Ваши великие мастера восемнадцатого века — Вольтер, Дидро, Руссо — написали столько сильных страниц, прекрасных, полезных для всякого, моральных! Что такое после них ваши нынешние «философы»? Да, я знаю, они «кудесники молодежи»; конечно, они полны добрых намерений, и все, что они говорят, даже правдиво, но правдиво слишком банально; это банальные истины, которые уже много раз читаны, это мораль и социология, предназначенные для буржуа, не говоря уж о том, что у них нет ни малейшего таланта. Право же, я с большим интересом читаю сочинения социалистов2, особенно анархистов; можно с ними соглашаться или не соглашаться, но то, что они говорят, имеет по крайней мере то достоинство, что до них этого не было сказано.

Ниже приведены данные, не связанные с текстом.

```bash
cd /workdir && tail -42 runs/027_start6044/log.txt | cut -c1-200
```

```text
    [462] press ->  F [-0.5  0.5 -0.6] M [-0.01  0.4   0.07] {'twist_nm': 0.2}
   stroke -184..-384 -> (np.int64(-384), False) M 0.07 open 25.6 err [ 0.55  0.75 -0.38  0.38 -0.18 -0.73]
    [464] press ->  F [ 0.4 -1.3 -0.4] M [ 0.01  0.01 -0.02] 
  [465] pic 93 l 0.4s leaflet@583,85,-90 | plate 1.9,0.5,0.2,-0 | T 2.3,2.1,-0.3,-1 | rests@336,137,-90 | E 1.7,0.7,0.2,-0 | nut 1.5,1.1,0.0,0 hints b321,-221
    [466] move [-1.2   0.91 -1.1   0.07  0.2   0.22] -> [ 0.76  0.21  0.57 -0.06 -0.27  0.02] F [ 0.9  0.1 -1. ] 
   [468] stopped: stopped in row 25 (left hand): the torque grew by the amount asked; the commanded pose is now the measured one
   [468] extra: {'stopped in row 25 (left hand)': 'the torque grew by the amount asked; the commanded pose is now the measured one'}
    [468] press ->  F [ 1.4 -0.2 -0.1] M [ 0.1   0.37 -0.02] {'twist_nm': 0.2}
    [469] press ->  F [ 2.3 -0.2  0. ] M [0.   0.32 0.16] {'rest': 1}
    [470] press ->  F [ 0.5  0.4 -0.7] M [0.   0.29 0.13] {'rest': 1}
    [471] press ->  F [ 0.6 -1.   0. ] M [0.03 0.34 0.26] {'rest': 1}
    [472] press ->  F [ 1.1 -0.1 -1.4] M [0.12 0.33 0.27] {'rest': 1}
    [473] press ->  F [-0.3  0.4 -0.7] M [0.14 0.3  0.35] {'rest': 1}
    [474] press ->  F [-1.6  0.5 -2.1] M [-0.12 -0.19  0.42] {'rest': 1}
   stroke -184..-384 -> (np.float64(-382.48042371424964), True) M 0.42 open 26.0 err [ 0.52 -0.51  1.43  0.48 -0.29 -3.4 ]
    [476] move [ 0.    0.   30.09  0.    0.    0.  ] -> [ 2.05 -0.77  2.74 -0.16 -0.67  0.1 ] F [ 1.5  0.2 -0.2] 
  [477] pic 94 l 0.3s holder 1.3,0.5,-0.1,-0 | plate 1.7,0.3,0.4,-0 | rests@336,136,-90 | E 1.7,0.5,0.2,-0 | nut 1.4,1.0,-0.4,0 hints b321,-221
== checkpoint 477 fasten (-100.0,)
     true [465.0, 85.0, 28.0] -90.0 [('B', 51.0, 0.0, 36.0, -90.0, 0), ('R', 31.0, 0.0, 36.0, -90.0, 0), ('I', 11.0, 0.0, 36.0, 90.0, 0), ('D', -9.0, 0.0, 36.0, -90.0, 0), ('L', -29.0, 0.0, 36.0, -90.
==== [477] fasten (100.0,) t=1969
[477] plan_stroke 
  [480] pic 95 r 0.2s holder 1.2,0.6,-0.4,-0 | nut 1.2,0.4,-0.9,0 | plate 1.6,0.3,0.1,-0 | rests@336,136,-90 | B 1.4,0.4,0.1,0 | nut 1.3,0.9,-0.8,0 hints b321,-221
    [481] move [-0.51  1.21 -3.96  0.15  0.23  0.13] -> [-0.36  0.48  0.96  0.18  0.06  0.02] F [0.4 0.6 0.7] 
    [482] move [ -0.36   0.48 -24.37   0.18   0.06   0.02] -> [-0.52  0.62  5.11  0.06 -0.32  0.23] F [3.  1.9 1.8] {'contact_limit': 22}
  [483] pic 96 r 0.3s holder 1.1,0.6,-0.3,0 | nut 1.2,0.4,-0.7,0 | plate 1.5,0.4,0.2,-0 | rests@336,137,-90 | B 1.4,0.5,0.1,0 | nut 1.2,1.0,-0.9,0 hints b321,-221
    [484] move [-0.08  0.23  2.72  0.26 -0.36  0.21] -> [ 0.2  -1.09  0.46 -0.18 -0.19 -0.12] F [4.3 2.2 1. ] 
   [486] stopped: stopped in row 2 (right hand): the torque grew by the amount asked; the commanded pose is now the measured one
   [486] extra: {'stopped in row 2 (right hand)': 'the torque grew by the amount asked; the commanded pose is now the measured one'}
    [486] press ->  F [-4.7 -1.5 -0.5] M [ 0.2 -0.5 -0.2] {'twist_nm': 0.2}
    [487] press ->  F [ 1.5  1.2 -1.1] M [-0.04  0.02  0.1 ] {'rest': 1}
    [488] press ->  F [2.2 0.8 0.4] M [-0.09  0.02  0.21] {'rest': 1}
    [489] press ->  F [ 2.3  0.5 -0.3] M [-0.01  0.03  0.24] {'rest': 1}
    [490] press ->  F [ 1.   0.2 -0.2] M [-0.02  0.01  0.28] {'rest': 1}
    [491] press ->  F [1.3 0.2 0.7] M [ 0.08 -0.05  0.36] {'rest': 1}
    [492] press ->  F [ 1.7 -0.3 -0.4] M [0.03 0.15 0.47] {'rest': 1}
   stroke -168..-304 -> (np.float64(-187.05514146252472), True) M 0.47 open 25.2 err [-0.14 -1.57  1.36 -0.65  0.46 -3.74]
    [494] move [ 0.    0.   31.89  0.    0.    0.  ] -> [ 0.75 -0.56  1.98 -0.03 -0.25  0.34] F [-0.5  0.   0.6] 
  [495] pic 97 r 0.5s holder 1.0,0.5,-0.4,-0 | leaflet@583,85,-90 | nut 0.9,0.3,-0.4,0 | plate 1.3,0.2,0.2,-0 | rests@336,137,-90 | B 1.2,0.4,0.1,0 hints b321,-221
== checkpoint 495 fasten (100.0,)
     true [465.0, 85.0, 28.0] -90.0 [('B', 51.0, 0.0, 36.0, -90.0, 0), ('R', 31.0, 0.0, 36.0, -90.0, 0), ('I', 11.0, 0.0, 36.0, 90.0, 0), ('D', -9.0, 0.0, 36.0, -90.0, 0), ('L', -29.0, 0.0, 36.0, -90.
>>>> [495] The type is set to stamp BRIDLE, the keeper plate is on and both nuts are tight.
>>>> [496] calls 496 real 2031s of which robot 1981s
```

Не удовлетворяют меня и ваши романисты. Какое мне дело до всех этих ничтожных рассказов о скучающих дамах, о господах, которые сами не знают, любят они или нет? Вы пишете к тому же слишком много романов! Ведь это так просто—написать роман! Надо бы предоставить эту забаву министрам в отставке… Недавно мне рассказывали об одном очень милом молодом человеке, который, говорят, неплохо играет на виолончели; и вот он вздумал написать роман, большой роман для одного из ваших «молодых» журналов. А роман вышел из рук вон плохой. Другой лет пятнадцать тому назад начал двумя томами хороших критических работ; но и ему захотелось писать романы! Неужели не нашлось никого, кто бы сказал ему, что это не его дело?..

Я хотел бы также поговорить с вами о ваших поэтах. Но что вам сказать о них? Я ничего не понимаю. Иметь Виктора Гюго, Мюссе, Ламартина и восхищаться теперешними! Нет, я ничего не понимаю, ничего!»

И Толстой возвращается к великим французским маврам XIX века — Стендалю, Бальзаку, Флоберу. – «Да, то были настоящие мастера. Я восхищаюсь также Золя, Золя, автором первых романов, Золя до «Доктора Паскаля3»; Тургенев очень ценил его и был прав4. Додэ я люблю меньше. Гонкуры? Я довольно плохо знаю их романы; но я читал их «Дневник»: он выше всяких похвал Постойте, в прошлом году в «Ревю бланш» я прочел очень хороший роман: «Дневник горничной» Октава Мирбо. Это известный писатель, говорите вы. Я его не знал. Да, его роман очень хорош и представляет подлинно человеческий интерес. Мне запомнилось первое падение этой бедной девушки в Бретани; сцена описана прекрасно.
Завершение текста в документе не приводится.